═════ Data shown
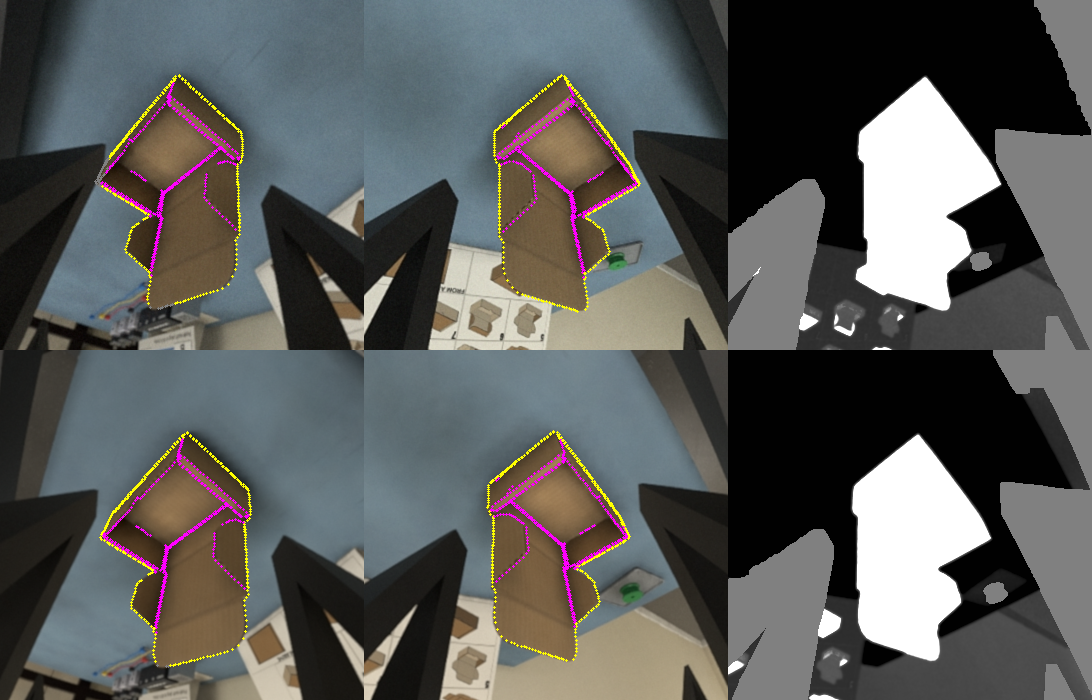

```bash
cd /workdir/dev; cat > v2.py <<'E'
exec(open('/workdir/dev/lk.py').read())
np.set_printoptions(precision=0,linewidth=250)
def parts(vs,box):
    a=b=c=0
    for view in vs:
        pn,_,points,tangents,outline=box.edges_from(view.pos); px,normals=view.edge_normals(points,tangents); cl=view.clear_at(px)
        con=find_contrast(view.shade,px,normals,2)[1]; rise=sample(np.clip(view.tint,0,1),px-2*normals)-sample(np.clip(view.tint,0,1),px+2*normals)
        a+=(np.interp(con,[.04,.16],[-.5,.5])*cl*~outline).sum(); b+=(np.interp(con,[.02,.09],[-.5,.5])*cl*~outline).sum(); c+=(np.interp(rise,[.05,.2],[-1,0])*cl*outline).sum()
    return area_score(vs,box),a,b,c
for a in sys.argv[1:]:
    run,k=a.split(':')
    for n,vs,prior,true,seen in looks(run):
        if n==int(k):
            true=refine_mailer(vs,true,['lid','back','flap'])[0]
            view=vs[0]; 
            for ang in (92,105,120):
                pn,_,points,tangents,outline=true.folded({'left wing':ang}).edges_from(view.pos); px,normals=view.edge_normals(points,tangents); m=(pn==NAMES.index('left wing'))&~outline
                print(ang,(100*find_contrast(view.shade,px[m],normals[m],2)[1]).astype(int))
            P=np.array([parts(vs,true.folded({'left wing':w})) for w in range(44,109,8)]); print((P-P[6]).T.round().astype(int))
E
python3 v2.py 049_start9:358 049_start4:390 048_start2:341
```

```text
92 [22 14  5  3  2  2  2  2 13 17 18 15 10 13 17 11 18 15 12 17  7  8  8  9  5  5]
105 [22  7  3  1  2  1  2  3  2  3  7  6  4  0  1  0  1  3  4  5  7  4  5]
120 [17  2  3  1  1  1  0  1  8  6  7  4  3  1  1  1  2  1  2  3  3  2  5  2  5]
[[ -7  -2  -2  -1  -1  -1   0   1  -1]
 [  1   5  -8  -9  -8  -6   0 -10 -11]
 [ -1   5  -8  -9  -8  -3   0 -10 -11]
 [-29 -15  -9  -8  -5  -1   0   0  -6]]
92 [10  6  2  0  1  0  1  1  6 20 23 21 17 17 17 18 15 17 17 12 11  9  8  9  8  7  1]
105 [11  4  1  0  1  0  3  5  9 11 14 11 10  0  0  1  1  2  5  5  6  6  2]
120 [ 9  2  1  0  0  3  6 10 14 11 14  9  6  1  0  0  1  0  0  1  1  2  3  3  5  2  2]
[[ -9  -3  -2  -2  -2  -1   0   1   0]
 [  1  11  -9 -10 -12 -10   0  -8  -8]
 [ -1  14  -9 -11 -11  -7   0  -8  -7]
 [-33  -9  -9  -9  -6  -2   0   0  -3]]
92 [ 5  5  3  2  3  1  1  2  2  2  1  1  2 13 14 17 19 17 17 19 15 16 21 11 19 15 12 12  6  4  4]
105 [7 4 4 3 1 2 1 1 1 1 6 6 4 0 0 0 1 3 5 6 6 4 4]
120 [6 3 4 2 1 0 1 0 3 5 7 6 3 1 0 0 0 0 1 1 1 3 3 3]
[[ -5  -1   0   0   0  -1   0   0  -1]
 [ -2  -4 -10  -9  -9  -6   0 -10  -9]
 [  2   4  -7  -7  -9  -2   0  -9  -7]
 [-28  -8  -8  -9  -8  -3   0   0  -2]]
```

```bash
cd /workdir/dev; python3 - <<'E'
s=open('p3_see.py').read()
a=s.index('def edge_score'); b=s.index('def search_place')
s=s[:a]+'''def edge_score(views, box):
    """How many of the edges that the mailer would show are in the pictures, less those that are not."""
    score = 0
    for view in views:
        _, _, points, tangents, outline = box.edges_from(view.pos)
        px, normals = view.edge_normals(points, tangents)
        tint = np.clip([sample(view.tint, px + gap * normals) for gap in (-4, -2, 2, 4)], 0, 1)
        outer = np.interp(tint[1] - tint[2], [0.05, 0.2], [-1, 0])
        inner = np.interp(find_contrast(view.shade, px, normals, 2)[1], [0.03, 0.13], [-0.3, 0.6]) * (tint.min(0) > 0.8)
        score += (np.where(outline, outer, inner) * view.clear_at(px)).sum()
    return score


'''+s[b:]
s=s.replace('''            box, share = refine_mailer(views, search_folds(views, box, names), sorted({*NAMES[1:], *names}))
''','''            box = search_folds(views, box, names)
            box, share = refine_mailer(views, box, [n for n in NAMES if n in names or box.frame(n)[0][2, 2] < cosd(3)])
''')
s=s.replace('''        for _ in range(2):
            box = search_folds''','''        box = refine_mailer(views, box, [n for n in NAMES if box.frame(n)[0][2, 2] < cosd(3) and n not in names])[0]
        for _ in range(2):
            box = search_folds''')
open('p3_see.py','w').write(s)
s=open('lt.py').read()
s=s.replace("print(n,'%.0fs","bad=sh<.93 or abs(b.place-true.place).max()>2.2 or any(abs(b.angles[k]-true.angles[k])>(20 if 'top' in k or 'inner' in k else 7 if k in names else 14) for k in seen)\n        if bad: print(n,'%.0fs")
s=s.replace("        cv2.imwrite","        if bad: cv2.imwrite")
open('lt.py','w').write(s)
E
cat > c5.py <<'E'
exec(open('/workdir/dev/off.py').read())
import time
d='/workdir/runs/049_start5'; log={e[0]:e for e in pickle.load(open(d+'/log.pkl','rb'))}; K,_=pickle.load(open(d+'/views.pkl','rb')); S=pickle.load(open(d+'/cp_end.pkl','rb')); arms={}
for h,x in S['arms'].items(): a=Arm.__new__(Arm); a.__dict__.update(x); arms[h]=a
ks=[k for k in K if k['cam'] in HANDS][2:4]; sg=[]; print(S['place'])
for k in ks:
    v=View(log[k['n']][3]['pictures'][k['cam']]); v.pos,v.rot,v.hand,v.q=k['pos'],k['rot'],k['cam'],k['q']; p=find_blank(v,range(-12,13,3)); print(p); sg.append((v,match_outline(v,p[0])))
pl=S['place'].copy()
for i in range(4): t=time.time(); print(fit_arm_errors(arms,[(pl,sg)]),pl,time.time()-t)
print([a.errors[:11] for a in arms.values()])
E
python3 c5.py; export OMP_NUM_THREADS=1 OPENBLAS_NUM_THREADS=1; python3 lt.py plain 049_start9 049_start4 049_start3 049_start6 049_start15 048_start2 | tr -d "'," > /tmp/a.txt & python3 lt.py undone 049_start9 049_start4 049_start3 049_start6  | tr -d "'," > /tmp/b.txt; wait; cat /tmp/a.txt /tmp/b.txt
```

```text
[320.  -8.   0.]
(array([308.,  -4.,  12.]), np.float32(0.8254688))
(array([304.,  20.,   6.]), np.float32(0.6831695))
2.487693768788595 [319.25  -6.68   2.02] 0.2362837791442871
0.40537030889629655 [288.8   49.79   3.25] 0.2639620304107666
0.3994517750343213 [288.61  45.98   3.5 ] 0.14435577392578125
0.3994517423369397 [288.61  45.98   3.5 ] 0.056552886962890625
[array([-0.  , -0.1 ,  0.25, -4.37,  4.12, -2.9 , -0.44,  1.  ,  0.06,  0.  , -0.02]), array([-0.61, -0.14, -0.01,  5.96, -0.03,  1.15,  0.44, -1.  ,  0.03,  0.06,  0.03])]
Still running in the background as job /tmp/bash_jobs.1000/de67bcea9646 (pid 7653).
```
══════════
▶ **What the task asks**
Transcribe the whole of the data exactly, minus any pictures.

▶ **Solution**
```bash
cd /workdir/dev; cat > v2.py <<'E'
exec(open('/workdir/dev/lk.py').read())
np.set_printoptions(precision=0,linewidth=250)
def parts(vs,box):
    a=b=c=0
    for view in vs:
        pn,_,points,tangents,outline=box.edges_from(view.pos); px,normals=view.edge_normals(points,tangents); cl=view.clear_at(px)
        con=find_contrast(view.shade,px,normals,2)[1]; rise=sample(np.clip(view.tint,0,1),px-2*normals)-sample(np.clip(view.tint,0,1),px+2*normals)
        a+=(np.interp(con,[.04,.16],[-.5,.5])*cl*~outline).sum(); b+=(np.interp(con,[.02,.09],[-.5,.5])*cl*~outline).sum(); c+=(np.interp(rise,[.05,.2],[-1,0])*cl*outline).sum()
    return area_score(vs,box),a,b,c
for a in sys.argv[1:]:
    run,k=a.split(':')
    for n,vs,prior,true,seen in looks(run):
        if n==int(k):
            true=refine_mailer(vs,true,['lid','back','flap'])[0]
            view=vs[0]; 
            for ang in (92,105,120):
                pn,_,points,tangents,outline=true.folded({'left wing':ang}).edges_from(view.pos); px,normals=view.edge_normals(points,tangents); m=(pn==NAMES.index('left wing'))&~outline
                print(ang,(100*find_contrast(view.shade,px[m],normals[m],2)[1]).astype(int))
            P=np.array([parts(vs,true.folded({'left wing':w})) for w in range(44,109,8)]); print((P-P[6]).T.round().astype(int))
E
python3 v2.py 049_start9:358 049_start4:390 048_start2:341
```

```text
92 [22 14  5  3  2  2  2  2 13 17 18 15 10 13 17 11 18 15 12 17  7  8  8  9  5  5]
105 [22  7  3  1  2  1  2  3  2  3  7  6  4  0  1  0  1  3  4  5  7  4  5]
120 [17  2  3  1  1  1  0  1  8  6  7  4  3  1  1  1  2  1  2  3  3  2  5  2  5]
[[ -7  -2  -2  -1  -1  -1   0   1  -1]
 [  1   5  -8  -9  -8  -6   0 -10 -11]
 [ -1   5  -8  -9  -8  -3   0 -10 -11]
 [-29 -15  -9  -8  -5  -1   0   0  -6]]
92 [10  6  2  0  1  0  1  1  6 20 23 21 17 17 17 18 15 17 17 12 11  9  8  9  8  7  1]
105 [11  4  1  0  1  0  3  5  9 11 14 11 10  0  0  1  1  2  5  5  6  6  2]
120 [ 9  2  1  0  0  3  6 10 14 11 14  9  6  1  0  0  1  0  0  1  1  2  3  3  5  2  2]
[[ -9  -3  -2  -2  -2  -1   0   1   0]
 [  1  11  -9 -10 -12 -10   0  -8  -8]
 [ -1  14  -9 -11 -11  -7   0  -8  -7]
 [-33  -9  -9  -9  -6  -2   0   0  -3]]
92 [ 5  5  3  2  3  1  1  2  2  2  1  1  2 13 14 17 19 17 17 19 15 16 21 11 19 15 12 12  6  4  4]
105 [7 4 4 3 1 2 1 1 1 1 6 6 4 0 0 0 1 3 5 6 6 4 4]
120 [6 3 4 2 1 0 1 0 3 5 7 6 3 1 0 0 0 0 1 1 1 3 3 3]
[[ -5  -1   0   0   0  -1   0   0  -1]
 [ -2  -4 -10  -9  -9  -6   0 -10  -9]
 [  2   4  -7  -7  -9  -2   0  -9  -7]
 [-28  -8  -8  -9  -8  -3   0   0  -2]]
```

```bash
cd /workdir/dev; python3 - <<'E'
s=open('p3_see.py').read()
a=s.index('def edge_score'); b=s.index('def search_place')
s=s[:a]+'''def edge_score(views, box):
    """How many of the edges that the mailer would show are in the pictures, less those that are not."""
    score = 0
    for view in views:
        _, _, points, tangents, outline = box.edges_from(view.pos)
        px, normals = view.edge_normals(points, tangents)
        tint = np.clip([sample(view.tint, px + gap * normals) for gap in (-4, -2, 2, 4)], 0, 1)
        outer = np.interp(tint[1] - tint[2], [0.05, 0.2], [-1, 0])
        inner = np.interp(find_contrast(view.shade, px, normals, 2)[1], [0.03, 0.13], [-0.3, 0.6]) * (tint.min(0) > 0.8)
        score += (np.where(outline, outer, inner) * view.clear_at(px)).sum()
    return score


'''+s[b:]
s=s.replace('''            box, share = refine_mailer(views, search_folds(views, box, names), sorted({*NAMES[1:], *names}))
''','''            box = search_folds(views, box, names)
            box, share = refine_mailer(views, box, [n for n in NAMES if n in names or box.frame(n)[0][2, 2] < cosd(3)])
''')
s=s.replace('''        for _ in range(2):
            box = search_folds''','''        box = refine_mailer(views, box, [n for n in NAMES if box.frame(n)[0][2, 2] < cosd(3) and n not in names])[0]
        for _ in range(2):
            box = search_folds''')
open('p3_see.py','w').write(s)
s=open('lt.py').read()
s=s.replace("print(n,'%.0fs","bad=sh<.93 or abs(b.place-true.place).max()>2.2 or any(abs(b.angles[k]-true.angles[k])>(20 if 'top' in k or 'inner' in k else 7 if k in names else 14) for k in seen)\n        if bad: print(n,'%.0fs")
s=s.replace("        cv2.imwrite","        if bad: cv2.imwrite")
open('lt.py','w').write(s)
E
cat > c5.py <<'E'
exec(open('/workdir/dev/off.py').read())
import time
d='/workdir/runs/049_start5'; log={e[0]:e for e in pickle.load(open(d+'/log.pkl','rb'))}; K,_=pickle.load(open(d+'/views.pkl','rb')); S=pickle.load(open(d+'/cp_end.pkl','rb')); arms={}
for h,x in S['arms'].items(): a=Arm.__new__(Arm); a.__dict__.update(x); arms[h]=a
ks=[k for k in K if k['cam'] in HANDS][2:4]; sg=[]; print(S['place'])
for k in ks:
    v=View(log[k['n']][3]['pictures'][k['cam']]); v.pos,v.rot,v.hand,v.q=k['pos'],k['rot'],k['cam'],k['q']; p=find_blank(v,range(-12,13,3)); print(p); sg.append((v,match_outline(v,p[0])))
pl=S['place'].copy()
for i in range(4): t=time.time(); print(fit_arm_errors(arms,[(pl,sg)]),pl,time.time()-t)
print([a.errors[:11] for a in arms.values()])
E
python3 c5.py; export OMP_NUM_THREADS=1 OPENBLAS_NUM_THREADS=1; python3 lt.py plain 049_start9 049_start4 049_start3 049_start6 049_start15 048_start2 | tr -d "'," > /tmp/a.txt & python3 lt.py undone 049_start9 049_start4 049_start3 049_start6  | tr -d "'," > /tmp/b.txt; wait; cat /tmp/a.txt /tmp/b.txt
```

```text
[320.  -8.   0.]
(array([308.,  -4.,  12.]), np.float32(0.8254688))
(array([304.,  20.,   6.]), np.float32(0.6831695))
2.487693768788595 [319.25  -6.68   2.02] 0.2362837791442871
0.40537030889629655 [288.8   49.79   3.25] 0.2639620304107666
0.3994517750343213 [288.61  45.98   3.5 ] 0.14435577392578125
0.3994517423369397 [288.61  45.98   3.5 ] 0.056552886962890625
[array([-0.  , -0.1 ,  0.25, -4.37,  4.12, -2.9 , -0.44,  1.  ,  0.06,  0.  , -0.02]), array([-0.61, -0.14, -0.01,  5.96, -0.03,  1.15,  0.44, -1.  ,  0.03,  0.06,  0.03])]
Still running in the background as job /tmp/bash_jobs.1000/de67bcea9646 (pid 7653).
```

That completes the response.